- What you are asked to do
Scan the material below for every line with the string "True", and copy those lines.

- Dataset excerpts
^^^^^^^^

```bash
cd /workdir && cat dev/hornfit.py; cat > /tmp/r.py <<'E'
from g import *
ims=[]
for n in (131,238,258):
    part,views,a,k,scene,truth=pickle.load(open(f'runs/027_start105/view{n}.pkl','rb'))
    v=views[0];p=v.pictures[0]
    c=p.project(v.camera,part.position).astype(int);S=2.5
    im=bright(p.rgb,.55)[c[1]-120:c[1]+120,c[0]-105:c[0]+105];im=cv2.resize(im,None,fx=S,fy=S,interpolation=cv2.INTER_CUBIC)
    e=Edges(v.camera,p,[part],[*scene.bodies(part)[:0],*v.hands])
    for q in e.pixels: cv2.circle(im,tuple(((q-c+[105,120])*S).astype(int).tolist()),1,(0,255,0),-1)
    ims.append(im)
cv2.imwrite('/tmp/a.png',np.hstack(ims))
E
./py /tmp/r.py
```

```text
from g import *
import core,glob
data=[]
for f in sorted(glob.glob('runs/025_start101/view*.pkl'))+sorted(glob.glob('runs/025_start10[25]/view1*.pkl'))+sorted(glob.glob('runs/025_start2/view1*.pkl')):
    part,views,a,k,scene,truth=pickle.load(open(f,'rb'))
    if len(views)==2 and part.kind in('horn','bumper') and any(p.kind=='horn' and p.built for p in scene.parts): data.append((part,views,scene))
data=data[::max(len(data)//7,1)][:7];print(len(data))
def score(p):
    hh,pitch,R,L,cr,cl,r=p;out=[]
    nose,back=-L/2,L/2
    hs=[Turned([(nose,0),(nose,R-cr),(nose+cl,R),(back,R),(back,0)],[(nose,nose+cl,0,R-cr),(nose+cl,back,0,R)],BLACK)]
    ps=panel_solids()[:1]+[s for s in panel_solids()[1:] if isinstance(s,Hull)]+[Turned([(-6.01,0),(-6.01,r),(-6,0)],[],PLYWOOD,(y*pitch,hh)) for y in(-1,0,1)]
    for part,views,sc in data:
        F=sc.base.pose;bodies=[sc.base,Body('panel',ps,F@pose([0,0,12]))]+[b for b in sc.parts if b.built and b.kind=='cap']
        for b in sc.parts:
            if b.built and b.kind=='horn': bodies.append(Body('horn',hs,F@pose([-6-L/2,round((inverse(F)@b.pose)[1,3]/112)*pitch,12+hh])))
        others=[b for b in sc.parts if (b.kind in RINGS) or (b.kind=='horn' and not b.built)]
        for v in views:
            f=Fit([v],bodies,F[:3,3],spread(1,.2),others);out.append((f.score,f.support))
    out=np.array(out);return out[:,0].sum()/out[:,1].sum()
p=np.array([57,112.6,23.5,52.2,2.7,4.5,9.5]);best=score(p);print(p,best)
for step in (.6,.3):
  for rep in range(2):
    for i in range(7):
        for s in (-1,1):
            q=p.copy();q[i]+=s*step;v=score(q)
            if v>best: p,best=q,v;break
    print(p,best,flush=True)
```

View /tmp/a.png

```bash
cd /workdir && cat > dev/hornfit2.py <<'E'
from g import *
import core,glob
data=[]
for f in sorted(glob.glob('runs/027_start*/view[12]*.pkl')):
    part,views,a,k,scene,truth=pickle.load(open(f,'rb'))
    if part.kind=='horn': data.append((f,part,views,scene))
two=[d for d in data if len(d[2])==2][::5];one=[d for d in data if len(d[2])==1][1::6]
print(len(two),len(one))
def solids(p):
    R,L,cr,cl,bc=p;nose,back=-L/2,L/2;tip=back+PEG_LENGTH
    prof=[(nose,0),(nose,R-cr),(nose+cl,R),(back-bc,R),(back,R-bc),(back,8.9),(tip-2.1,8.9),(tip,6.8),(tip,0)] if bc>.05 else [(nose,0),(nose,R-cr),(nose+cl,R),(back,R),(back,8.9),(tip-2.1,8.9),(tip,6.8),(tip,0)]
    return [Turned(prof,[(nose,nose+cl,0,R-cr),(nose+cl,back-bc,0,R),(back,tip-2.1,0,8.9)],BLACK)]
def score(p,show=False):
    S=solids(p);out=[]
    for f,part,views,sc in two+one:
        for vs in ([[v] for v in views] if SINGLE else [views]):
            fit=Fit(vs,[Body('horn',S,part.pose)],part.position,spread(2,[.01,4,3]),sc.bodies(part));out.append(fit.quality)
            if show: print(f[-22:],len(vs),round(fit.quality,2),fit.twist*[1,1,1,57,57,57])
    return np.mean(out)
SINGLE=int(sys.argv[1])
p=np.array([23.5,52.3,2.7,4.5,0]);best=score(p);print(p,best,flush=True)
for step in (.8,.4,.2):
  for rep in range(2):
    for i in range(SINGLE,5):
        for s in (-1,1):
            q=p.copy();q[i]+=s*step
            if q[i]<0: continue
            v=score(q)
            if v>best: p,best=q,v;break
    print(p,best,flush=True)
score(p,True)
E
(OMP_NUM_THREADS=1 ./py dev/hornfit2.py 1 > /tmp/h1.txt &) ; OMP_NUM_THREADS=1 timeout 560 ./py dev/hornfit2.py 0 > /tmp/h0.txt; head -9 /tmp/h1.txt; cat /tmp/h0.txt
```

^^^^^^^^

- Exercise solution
    print(p,best,flush=True)
p=np.array([23.5,52.3,2.7,4.5,0]);best=score(p);print(p,best,flush=True)
    print(p,best,flush=True)
score(p,True)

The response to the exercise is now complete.